Underground television has been least successful of the alternative media in terms its confrontation with established tv. But television is the most controlled of all established media, most protected by governments, and most feared by reactionaries. Hardware has been the chief barrier to alternate tv, with costs of television systems placing them, outside the realm of anyone but wealthy corporations. But in the late sixties, the availability of relatively cheap portable video systems has led to a growth in underground tv, suggesting that in the near future it will become the most powerful of the underground media, encapsuling all the functions of underground papers and movies with a higher degree of effectiveness than is possible in either of those other media.

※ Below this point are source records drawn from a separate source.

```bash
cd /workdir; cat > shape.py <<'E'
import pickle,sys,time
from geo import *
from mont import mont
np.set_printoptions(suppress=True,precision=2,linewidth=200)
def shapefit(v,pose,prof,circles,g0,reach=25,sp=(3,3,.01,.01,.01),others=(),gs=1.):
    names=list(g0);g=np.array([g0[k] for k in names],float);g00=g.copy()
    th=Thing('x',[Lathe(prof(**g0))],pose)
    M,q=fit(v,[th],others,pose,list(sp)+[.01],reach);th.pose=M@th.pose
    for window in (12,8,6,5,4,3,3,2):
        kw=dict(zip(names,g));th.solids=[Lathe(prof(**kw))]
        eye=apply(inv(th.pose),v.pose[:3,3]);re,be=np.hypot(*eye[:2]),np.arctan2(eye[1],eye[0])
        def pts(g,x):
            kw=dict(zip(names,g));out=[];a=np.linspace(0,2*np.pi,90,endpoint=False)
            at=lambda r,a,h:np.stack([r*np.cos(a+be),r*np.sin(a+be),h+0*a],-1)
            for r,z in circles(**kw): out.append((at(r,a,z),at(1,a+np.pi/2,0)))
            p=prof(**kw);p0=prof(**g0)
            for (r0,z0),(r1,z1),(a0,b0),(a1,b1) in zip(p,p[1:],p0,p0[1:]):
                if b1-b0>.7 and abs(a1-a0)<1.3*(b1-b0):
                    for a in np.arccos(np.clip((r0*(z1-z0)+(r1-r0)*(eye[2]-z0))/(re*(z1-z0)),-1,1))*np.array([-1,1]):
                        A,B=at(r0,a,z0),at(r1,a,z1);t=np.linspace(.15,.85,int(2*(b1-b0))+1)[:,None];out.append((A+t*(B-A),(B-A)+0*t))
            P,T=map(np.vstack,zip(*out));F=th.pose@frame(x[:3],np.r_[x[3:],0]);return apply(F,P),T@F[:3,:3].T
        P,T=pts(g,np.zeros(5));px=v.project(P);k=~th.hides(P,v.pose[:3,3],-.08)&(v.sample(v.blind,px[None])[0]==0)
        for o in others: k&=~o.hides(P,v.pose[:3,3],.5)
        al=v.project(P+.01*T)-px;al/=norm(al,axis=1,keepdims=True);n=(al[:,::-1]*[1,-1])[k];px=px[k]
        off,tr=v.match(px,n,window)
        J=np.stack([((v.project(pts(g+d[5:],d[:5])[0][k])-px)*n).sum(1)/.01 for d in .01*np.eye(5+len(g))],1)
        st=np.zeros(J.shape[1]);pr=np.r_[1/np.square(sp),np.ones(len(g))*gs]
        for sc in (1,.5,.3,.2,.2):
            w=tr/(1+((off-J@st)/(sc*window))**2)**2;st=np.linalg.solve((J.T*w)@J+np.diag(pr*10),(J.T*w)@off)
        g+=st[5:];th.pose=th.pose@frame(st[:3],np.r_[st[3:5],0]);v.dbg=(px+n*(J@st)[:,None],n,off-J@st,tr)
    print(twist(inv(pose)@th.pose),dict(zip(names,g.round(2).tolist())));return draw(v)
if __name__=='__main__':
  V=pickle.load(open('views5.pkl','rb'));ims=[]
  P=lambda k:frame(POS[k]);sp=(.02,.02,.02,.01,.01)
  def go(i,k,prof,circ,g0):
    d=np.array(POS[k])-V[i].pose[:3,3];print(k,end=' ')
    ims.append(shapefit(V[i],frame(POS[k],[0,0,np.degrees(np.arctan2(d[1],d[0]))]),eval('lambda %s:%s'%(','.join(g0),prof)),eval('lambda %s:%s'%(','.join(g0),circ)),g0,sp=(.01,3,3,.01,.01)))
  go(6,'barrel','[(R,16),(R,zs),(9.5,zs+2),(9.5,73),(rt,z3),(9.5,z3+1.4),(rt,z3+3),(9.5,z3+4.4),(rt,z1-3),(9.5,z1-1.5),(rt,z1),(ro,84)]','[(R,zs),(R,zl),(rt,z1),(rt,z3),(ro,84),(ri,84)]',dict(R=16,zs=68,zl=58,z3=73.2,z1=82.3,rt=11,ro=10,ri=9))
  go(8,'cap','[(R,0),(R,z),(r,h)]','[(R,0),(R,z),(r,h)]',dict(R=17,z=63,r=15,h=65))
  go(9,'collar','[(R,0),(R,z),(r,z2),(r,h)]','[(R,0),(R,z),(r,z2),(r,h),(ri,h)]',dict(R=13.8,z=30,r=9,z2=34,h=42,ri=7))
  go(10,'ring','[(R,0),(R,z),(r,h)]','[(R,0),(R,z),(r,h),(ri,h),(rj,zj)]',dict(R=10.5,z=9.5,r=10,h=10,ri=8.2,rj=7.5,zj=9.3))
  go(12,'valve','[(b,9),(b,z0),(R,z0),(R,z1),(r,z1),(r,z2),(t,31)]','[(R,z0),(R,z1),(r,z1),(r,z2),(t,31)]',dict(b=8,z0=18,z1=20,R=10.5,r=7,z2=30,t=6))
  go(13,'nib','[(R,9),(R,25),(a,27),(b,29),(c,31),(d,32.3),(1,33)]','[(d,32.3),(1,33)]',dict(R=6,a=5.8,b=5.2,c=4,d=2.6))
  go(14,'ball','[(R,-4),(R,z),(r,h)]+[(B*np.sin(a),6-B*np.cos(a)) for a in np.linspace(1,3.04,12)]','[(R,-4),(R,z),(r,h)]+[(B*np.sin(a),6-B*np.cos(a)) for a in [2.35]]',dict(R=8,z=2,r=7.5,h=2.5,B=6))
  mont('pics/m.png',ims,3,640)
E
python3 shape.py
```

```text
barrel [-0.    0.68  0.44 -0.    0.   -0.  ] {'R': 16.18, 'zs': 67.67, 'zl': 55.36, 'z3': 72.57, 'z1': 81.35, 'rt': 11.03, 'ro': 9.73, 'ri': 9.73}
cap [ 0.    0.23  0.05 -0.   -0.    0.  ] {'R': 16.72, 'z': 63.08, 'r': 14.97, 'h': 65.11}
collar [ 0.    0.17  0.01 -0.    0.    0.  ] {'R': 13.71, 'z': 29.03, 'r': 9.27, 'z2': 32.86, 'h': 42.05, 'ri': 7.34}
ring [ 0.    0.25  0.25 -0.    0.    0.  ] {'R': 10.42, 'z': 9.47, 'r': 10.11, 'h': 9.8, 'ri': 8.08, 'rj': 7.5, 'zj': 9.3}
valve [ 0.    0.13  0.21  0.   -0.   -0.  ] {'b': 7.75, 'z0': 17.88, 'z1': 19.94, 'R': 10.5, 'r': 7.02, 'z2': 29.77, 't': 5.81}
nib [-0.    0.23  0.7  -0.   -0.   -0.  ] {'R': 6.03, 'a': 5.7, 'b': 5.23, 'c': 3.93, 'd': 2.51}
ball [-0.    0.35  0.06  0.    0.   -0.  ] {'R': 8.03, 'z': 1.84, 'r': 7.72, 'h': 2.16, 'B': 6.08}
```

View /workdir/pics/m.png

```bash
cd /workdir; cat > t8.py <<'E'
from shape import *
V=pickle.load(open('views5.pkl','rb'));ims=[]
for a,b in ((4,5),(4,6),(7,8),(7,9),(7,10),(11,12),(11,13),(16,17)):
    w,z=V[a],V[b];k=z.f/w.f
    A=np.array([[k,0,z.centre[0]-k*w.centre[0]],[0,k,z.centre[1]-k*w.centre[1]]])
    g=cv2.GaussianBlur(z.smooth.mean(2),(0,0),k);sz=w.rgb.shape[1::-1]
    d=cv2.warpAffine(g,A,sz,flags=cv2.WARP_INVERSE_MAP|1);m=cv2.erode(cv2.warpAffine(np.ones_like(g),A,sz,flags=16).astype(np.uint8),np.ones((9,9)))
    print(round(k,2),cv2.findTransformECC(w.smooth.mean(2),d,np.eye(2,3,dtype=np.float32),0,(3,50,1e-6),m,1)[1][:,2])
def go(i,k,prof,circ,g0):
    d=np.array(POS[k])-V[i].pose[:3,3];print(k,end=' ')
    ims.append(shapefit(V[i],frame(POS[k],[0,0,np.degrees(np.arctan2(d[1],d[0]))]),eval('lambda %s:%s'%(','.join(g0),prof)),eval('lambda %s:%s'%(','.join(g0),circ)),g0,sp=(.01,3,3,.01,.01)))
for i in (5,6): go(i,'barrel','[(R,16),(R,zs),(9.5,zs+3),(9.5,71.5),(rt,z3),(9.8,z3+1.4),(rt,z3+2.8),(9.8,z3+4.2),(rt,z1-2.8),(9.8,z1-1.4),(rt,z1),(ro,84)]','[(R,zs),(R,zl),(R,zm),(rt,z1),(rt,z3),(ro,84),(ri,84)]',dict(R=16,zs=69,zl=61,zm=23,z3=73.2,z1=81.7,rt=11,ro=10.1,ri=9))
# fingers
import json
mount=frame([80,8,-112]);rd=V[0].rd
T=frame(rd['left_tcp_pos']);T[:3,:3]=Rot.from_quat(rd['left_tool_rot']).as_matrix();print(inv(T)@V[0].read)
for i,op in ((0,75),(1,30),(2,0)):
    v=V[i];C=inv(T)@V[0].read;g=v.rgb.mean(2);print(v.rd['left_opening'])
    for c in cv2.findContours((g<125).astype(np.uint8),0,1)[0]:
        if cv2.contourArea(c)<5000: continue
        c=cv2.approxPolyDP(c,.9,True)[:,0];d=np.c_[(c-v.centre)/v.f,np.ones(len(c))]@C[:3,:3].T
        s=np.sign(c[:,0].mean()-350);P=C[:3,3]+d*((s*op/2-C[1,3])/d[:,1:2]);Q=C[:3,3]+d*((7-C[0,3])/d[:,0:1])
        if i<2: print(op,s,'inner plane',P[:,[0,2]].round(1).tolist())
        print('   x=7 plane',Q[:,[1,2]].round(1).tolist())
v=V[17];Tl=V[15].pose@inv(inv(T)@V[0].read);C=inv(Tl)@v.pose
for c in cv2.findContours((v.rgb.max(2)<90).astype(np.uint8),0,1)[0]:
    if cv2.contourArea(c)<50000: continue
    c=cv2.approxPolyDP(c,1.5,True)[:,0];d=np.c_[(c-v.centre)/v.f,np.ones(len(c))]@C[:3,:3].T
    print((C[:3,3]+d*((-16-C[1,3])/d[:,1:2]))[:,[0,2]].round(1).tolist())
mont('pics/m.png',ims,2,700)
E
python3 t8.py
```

The underground media have made people aware of a counter-culture, i.e. a life-style that is all-encompassing and is not narrowly prescribed and identifiable. They have given voice to minorities and individuals who in the so-called democratic media have been denied a voice. Underground video enables communication in the community thru a media that is readily available in every home. Instead of the one-way transmitted tv that is at present sanctioned by governments, new video systems open up infinite possibilities for feedback, with each home capable of generating its own programs on Ā¼ā tape, the information freely circulated, played back in any home, or any community throughout the world. Cable tv allows greater selectivity in programs, and community transmitters break 'down national big brother mindfucks that are at present compulsory dosage on television. New video systems will replace letter writing as a form of communication with increased articulation possible in their capacity for synchronous sound and vision. Video cassettes will replace LP records, and if underground tv maintains its effectiveness, these cassettes will not merely contain top of the pops, but will become valuable libraries of community information. At present underground tv is operating in limited areas, creating video theatres for immediate outlet, exchanging tapes in a search for feedback, and planning pirate transmissions in an endeavour to get alternate material on home screens. But the increasing availability of home recorders, cassette players, and portable hardware will soon give every member of the community the capacity to generate his own programs, his own information, opinions, views of the world he lives in.
The underground media have striven to improve the quality of human life thru postulation, discussion and criticism. Their means have been shoddy, often ugly, but their results can be seen in a whole generation of honest liberated children who are at present finding their way into public life in our communities. In them the effectiveness of the underground media will be seen, in the radically different society that is coming about. Then the underground media won't be underground, alternate points-of-view accepted as a necessary part of the social system, and people-to-people understanding an integral aspect of our way of life. In that video future of our ideals, life will be different, and its difference will be the direct result of our activities now in attempting to understand the process of change.